Pablo Bangardino

Personal information
- Full name: Pablo Martín Bangardino
- Date of birth: January 9, 1987 (age 38)
- Place of birth: La Plata, Argentina
- Height: 1.78 m (5 ft 10 in)
- Position(s): Goalkeeper

Team information
- Current team: Villa San Carlos

Youth career
- Gimnasia LP

Senior career*
- Years: Team / Apps / (Gls)
- 2007–2014: Gimnasia LP / 15 / (0)
- 2007–2008: → Central Español (loan) / 10 / (0)
- 2010–2011: → Gimnasia de Jujuy (loan) / 38 / (0)
- 2014–2015: Sarmiento / 2 / (0)
- 2016: Guillermo Brown / 10 / (0)
- 2017–: Villa San Carlos / 52 / (0)

= Pablo Bangardino =

Argentine footballer

Pablo Martín Bangardino (born 9 January 1985), is a football goalkeeper.
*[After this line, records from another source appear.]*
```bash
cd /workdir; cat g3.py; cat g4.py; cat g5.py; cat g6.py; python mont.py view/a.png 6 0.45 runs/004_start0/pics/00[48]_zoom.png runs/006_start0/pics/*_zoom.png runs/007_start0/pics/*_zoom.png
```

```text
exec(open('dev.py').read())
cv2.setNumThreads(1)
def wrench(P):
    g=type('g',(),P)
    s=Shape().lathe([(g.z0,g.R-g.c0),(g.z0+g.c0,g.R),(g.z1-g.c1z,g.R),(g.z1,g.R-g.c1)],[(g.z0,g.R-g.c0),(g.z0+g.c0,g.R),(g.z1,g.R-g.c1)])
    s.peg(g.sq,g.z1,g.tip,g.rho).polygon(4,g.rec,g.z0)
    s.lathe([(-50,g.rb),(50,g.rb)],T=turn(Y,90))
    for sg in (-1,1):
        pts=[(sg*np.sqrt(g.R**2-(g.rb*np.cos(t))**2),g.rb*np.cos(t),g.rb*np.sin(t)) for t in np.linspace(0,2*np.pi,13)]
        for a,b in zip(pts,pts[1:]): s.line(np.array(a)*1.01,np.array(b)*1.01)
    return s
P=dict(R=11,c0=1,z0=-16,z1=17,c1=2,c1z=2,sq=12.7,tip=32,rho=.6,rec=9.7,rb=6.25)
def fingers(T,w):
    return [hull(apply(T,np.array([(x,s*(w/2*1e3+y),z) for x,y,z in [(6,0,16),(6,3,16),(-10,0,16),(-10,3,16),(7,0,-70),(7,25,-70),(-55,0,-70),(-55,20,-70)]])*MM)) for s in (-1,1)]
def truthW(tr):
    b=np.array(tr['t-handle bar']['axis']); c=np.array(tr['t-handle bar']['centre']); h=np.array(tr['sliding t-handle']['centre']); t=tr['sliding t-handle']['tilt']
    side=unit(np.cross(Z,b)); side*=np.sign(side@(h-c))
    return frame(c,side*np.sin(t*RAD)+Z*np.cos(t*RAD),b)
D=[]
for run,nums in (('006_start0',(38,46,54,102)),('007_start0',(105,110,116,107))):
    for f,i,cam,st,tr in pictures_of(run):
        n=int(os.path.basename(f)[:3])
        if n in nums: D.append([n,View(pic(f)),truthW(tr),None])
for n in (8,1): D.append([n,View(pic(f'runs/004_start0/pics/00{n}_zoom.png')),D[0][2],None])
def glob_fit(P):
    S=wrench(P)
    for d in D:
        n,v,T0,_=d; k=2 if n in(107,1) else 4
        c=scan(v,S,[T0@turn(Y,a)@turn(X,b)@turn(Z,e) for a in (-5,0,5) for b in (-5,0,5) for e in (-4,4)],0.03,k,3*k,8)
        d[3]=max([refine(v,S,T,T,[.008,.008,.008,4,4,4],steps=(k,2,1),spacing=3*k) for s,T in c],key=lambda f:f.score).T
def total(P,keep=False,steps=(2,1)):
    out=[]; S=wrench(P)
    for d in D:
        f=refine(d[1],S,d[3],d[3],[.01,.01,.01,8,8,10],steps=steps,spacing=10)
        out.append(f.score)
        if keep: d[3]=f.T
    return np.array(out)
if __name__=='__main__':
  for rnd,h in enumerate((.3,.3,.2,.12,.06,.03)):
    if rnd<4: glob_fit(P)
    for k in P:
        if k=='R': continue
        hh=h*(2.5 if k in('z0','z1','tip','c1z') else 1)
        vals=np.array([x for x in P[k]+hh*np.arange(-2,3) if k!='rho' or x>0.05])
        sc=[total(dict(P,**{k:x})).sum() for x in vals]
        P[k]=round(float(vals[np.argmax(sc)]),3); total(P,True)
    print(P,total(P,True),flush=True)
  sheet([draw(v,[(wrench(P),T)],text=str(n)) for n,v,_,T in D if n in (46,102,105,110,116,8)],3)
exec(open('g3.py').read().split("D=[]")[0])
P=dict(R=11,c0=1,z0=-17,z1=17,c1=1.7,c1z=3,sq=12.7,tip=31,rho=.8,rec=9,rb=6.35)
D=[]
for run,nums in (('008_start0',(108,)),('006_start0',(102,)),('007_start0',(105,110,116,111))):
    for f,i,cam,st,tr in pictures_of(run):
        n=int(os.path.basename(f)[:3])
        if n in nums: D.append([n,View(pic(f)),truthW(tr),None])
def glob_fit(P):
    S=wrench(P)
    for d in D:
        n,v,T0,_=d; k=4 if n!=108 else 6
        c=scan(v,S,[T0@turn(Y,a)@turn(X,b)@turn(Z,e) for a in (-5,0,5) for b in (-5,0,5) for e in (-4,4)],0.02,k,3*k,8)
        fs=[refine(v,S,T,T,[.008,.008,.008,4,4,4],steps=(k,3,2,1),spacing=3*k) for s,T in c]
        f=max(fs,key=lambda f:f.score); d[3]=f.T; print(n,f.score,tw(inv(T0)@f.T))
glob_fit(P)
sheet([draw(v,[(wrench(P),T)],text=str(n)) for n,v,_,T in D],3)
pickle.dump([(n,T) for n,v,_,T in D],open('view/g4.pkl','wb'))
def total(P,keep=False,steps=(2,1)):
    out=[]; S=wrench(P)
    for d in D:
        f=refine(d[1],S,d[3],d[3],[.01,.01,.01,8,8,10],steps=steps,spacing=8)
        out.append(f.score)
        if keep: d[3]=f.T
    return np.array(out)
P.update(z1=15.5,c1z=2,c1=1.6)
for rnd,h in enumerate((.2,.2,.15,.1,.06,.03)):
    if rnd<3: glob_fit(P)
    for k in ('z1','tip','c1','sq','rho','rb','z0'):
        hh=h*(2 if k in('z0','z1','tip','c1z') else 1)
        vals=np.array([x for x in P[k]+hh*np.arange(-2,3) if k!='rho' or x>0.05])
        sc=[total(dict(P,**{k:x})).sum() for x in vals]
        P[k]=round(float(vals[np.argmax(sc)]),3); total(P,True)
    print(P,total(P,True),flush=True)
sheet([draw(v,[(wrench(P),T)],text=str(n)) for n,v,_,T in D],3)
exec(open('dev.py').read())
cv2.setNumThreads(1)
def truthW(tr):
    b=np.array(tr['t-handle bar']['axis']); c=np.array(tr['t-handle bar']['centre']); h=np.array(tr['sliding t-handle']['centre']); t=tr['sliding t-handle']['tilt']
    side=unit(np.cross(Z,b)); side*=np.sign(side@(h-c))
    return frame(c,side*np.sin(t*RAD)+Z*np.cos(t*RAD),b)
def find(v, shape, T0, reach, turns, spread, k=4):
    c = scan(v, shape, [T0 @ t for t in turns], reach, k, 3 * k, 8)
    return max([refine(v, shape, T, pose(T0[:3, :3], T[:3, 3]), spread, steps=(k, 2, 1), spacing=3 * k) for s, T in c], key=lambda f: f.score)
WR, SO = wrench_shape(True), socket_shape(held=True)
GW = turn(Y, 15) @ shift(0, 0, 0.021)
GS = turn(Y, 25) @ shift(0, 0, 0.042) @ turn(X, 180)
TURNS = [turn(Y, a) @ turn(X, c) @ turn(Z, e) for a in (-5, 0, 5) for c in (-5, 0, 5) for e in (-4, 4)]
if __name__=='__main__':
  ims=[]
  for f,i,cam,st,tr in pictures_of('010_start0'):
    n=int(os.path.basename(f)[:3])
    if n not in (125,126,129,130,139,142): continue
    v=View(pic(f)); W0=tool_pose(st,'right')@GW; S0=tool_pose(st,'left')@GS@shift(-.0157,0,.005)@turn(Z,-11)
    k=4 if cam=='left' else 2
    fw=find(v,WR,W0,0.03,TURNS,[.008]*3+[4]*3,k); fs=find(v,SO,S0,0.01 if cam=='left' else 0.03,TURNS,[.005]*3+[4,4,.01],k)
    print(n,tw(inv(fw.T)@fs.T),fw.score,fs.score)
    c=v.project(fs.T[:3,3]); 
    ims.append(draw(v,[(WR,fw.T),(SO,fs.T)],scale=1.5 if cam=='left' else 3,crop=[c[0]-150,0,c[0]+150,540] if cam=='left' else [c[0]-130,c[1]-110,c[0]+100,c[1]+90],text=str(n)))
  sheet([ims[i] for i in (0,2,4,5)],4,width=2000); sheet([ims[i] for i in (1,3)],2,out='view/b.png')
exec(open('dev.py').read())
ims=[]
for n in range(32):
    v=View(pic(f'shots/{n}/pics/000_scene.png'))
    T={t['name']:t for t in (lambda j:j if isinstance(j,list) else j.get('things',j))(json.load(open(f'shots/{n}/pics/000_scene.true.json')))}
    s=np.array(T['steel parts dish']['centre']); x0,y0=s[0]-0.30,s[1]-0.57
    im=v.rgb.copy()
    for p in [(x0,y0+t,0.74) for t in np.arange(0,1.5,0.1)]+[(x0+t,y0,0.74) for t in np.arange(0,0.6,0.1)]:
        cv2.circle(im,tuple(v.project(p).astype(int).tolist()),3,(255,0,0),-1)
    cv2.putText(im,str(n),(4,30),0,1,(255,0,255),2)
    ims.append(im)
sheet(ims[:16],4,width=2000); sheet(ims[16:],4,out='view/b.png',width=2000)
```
He currently plays for Villa San Carlos.

==Career==
Bangardino started his career with Gimnasia y Esgrima de La Plata. He played loaned during 2007 in Uruguayan Central Español, and played his first 9 games with Gimnasia La Plata when he returned from the loan. In 2010, he was loaned again, this time to second division Gimnasia y Esgrima de Jujuy.